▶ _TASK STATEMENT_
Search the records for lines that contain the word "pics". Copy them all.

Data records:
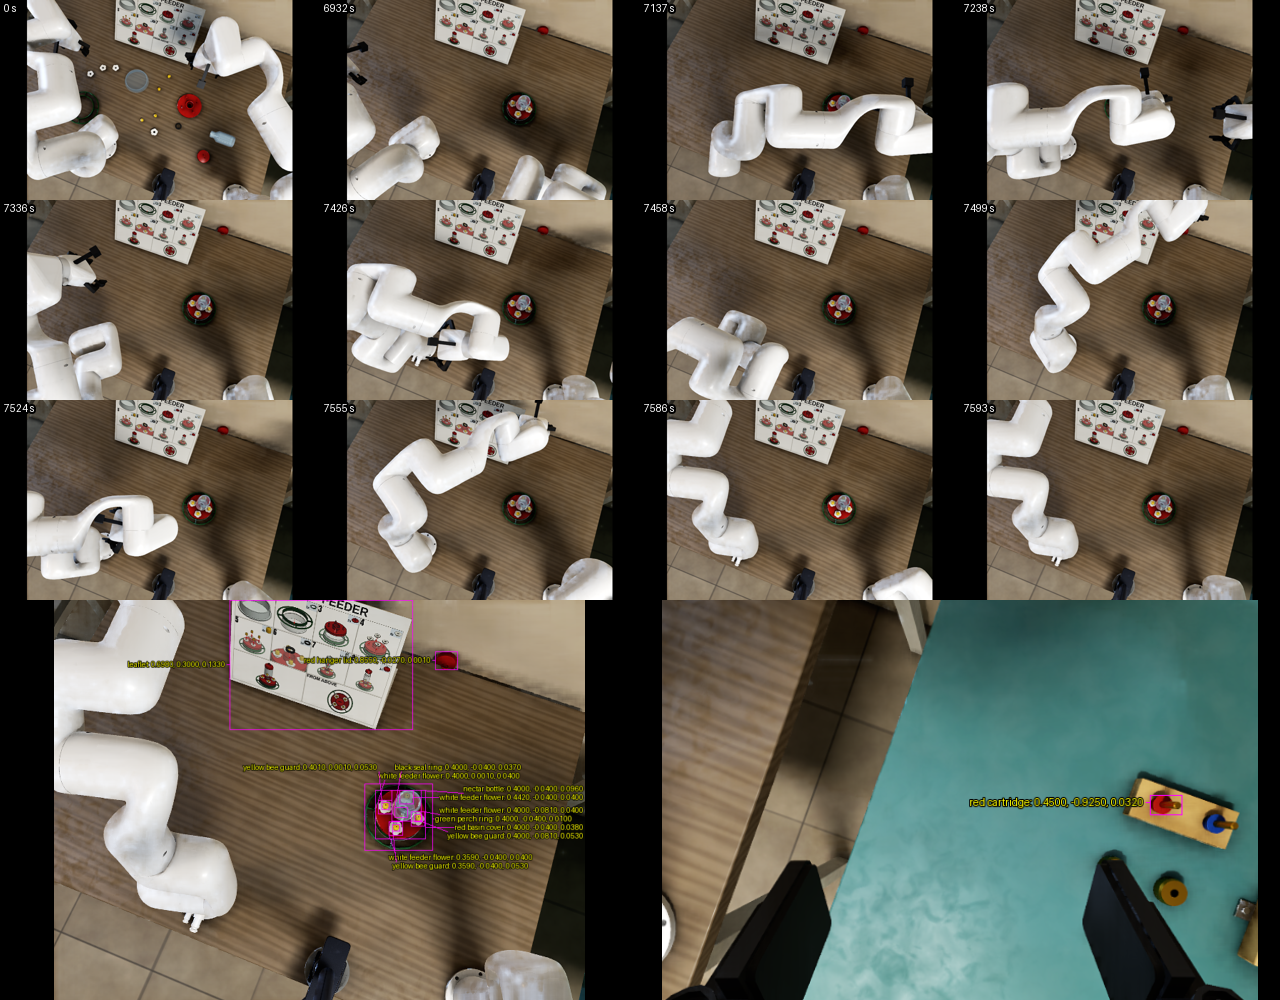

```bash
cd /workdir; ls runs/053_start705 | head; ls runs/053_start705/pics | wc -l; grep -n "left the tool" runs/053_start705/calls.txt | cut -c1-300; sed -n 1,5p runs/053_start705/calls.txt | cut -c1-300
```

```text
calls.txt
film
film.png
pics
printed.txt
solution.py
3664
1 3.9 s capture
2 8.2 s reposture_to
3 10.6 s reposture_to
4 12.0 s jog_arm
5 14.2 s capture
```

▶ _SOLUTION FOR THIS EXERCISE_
cd /workdir; ls runs/053_start705 | head; ls runs/053_start705/pics | wc -l; grep -n "left the tool" runs/053_start705/calls.txt | cut -c1-300; sed -n 1,5p runs/053_start705/calls.txt | cut -c1-300
pics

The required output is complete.